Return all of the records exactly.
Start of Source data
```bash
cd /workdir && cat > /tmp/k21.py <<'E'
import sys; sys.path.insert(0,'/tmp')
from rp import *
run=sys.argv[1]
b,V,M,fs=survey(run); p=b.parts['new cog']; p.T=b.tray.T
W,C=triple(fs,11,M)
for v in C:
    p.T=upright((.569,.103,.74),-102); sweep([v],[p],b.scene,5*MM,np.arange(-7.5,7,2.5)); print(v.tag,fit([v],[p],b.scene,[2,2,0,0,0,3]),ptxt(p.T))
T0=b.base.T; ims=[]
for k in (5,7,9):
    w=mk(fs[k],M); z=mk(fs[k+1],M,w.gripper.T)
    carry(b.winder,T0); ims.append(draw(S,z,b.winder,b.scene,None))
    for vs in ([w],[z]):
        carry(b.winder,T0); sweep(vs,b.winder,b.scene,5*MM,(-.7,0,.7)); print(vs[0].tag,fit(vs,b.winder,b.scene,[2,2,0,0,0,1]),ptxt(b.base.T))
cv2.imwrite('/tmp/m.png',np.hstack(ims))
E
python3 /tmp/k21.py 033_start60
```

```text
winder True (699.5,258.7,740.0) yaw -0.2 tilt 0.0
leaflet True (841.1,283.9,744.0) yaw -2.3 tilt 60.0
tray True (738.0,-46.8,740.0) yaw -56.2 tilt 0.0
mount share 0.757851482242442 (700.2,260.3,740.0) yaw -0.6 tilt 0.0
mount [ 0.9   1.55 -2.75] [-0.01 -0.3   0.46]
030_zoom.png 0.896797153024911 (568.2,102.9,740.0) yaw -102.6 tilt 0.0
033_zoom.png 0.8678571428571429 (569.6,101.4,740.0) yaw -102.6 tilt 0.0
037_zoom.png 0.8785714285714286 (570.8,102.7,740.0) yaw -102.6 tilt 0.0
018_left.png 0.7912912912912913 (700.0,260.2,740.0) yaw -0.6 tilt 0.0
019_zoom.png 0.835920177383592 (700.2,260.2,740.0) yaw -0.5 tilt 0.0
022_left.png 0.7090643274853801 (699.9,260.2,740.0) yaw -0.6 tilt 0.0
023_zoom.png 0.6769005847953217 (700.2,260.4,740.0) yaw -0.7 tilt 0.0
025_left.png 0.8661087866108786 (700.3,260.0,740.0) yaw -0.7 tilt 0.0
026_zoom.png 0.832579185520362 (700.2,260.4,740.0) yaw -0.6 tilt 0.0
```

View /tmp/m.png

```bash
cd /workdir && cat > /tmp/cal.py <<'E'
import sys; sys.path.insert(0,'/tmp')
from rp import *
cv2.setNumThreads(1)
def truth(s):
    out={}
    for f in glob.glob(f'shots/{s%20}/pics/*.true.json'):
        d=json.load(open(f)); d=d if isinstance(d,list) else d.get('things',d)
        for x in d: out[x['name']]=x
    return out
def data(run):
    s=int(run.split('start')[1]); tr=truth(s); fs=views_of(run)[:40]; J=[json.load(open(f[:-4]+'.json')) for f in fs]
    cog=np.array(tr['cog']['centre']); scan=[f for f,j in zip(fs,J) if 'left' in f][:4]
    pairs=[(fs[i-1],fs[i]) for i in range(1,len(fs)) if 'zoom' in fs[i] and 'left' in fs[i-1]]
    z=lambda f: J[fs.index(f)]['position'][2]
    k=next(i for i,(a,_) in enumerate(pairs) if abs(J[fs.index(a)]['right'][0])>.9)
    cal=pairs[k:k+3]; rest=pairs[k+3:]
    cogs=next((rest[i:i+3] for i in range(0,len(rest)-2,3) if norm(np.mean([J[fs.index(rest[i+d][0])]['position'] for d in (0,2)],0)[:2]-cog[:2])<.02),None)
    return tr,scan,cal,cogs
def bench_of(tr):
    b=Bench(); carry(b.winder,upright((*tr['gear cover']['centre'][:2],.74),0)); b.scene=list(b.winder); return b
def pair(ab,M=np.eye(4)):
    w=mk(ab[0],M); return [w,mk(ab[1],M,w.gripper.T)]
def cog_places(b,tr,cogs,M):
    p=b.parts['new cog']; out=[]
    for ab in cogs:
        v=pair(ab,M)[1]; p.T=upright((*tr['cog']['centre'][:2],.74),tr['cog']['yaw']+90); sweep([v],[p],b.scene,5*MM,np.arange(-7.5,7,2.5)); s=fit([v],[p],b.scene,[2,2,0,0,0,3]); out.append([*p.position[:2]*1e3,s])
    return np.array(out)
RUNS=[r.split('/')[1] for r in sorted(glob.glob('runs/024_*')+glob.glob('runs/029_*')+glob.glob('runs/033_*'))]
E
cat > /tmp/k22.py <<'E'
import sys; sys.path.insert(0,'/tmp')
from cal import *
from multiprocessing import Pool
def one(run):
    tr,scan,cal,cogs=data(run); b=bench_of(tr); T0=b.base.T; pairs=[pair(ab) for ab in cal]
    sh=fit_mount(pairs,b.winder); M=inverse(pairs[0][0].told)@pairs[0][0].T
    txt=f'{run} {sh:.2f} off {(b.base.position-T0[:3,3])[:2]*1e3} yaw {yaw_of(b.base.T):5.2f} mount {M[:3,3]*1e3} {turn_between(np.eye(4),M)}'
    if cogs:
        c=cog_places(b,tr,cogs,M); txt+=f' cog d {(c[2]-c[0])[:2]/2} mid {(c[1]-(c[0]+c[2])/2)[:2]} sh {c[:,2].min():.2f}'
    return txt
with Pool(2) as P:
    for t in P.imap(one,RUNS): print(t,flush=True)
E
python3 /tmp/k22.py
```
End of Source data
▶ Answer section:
```bash
cd /workdir && cat > /tmp/k21.py <<'E'
import sys; sys.path.insert(0,'/tmp')
from rp import *
run=sys.argv[1]
b,V,M,fs=survey(run); p=b.parts['new cog']; p.T=b.tray.T
W,C=triple(fs,11,M)
for v in C:
    p.T=upright((.569,.103,.74),-102); sweep([v],[p],b.scene,5*MM,np.arange(-7.5,7,2.5)); print(v.tag,fit([v],[p],b.scene,[2,2,0,0,0,3]),ptxt(p.T))
T0=b.base.T; ims=[]
for k in (5,7,9):
    w=mk(fs[k],M); z=mk(fs[k+1],M,w.gripper.T)
    carry(b.winder,T0); ims.append(draw(S,z,b.winder,b.scene,None))
    for vs in ([w],[z]):
        carry(b.winder,T0); sweep(vs,b.winder,b.scene,5*MM,(-.7,0,.7)); print(vs[0].tag,fit(vs,b.winder,b.scene,[2,2,0,0,0,1]),ptxt(b.base.T))
cv2.imwrite('/tmp/m.png',np.hstack(ims))
E
python3 /tmp/k21.py 033_start60
```

```text
winder True (699.5,258.7,740.0) yaw -0.2 tilt 0.0
leaflet True (841.1,283.9,744.0) yaw -2.3 tilt 60.0
tray True (738.0,-46.8,740.0) yaw -56.2 tilt 0.0
mount share 0.757851482242442 (700.2,260.3,740.0) yaw -0.6 tilt 0.0
mount [ 0.9   1.55 -2.75] [-0.01 -0.3   0.46]
030_zoom.png 0.896797153024911 (568.2,102.9,740.0) yaw -102.6 tilt 0.0
033_zoom.png 0.8678571428571429 (569.6,101.4,740.0) yaw -102.6 tilt 0.0
037_zoom.png 0.8785714285714286 (570.8,102.7,740.0) yaw -102.6 tilt 0.0
018_left.png 0.7912912912912913 (700.0,260.2,740.0) yaw -0.6 tilt 0.0
019_zoom.png 0.835920177383592 (700.2,260.2,740.0) yaw -0.5 tilt 0.0
022_left.png 0.7090643274853801 (699.9,260.2,740.0) yaw -0.6 tilt 0.0
023_zoom.png 0.6769005847953217 (700.2,260.4,740.0) yaw -0.7 tilt 0.0
025_left.png 0.8661087866108786 (700.3,260.0,740.0) yaw -0.7 tilt 0.0
026_zoom.png 0.832579185520362 (700.2,260.4,740.0) yaw -0.6 tilt 0.0
```

View /tmp/m.png

```bash
cd /workdir && cat > /tmp/cal.py <<'E'
import sys; sys.path.insert(0,'/tmp')
from rp import *
cv2.setNumThreads(1)
def truth(s):
    out={}
    for f in glob.glob(f'shots/{s%20}/pics/*.true.json'):
        d=json.load(open(f)); d=d if isinstance(d,list) else d.get('things',d)
        for x in d: out[x['name']]=x
    return out
def data(run):
    s=int(run.split('start')[1]); tr=truth(s); fs=views_of(run)[:40]; J=[json.load(open(f[:-4]+'.json')) for f in fs]
    cog=np.array(tr['cog']['centre']); scan=[f for f,j in zip(fs,J) if 'left' in f][:4]
    pairs=[(fs[i-1],fs[i]) for i in range(1,len(fs)) if 'zoom' in fs[i] and 'left' in fs[i-1]]
    z=lambda f: J[fs.index(f)]['position'][2]
    k=next(i for i,(a,_) in enumerate(pairs) if abs(J[fs.index(a)]['right'][0])>.9)
    cal=pairs[k:k+3]; rest=pairs[k+3:]
    cogs=next((rest[i:i+3] for i in range(0,len(rest)-2,3) if norm(np.mean([J[fs.index(rest[i+d][0])]['position'] for d in (0,2)],0)[:2]-cog[:2])<.02),None)
    return tr,scan,cal,cogs
def bench_of(tr):
    b=Bench(); carry(b.winder,upright((*tr['gear cover']['centre'][:2],.74),0)); b.scene=list(b.winder); return b
def pair(ab,M=np.eye(4)):
    w=mk(ab[0],M); return [w,mk(ab[1],M,w.gripper.T)]
def cog_places(b,tr,cogs,M):
    p=b.parts['new cog']; out=[]
    for ab in cogs:
        v=pair(ab,M)[1]; p.T=upright((*tr['cog']['centre'][:2],.74),tr['cog']['yaw']+90); sweep([v],[p],b.scene,5*MM,np.arange(-7.5,7,2.5)); s=fit([v],[p],b.scene,[2,2,0,0,0,3]); out.append([*p.position[:2]*1e3,s])
    return np.array(out)
RUNS=[r.split('/')[1] for r in sorted(glob.glob('runs/024_*')+glob.glob('runs/029_*')+glob.glob('runs/033_*'))]
E
cat > /tmp/k22.py <<'E'
import sys; sys.path.insert(0,'/tmp')
from cal import *
from multiprocessing import Pool
def one(run):
    tr,scan,cal,cogs=data(run); b=bench_of(tr); T0=b.base.T; pairs=[pair(ab) for ab in cal]
    sh=fit_mount(pairs,b.winder); M=inverse(pairs[0][0].told)@pairs[0][0].T
    txt=f'{run} {sh:.2f} off {(b.base.position-T0[:3,3])[:2]*1e3} yaw {yaw_of(b.base.T):5.2f} mount {M[:3,3]*1e3} {turn_between(np.eye(4),M)}'
    if cogs:
        c=cog_places(b,tr,cogs,M); txt+=f' cog d {(c[2]-c[0])[:2]/2} mid {(c[1]-(c[0]+c[2])/2)[:2]} sh {c[:,2].min():.2f}'
    return txt
with Pool(2) as P:
    for t in P.imap(one,RUNS): print(t,flush=True)
E
python3 /tmp/k22.py
```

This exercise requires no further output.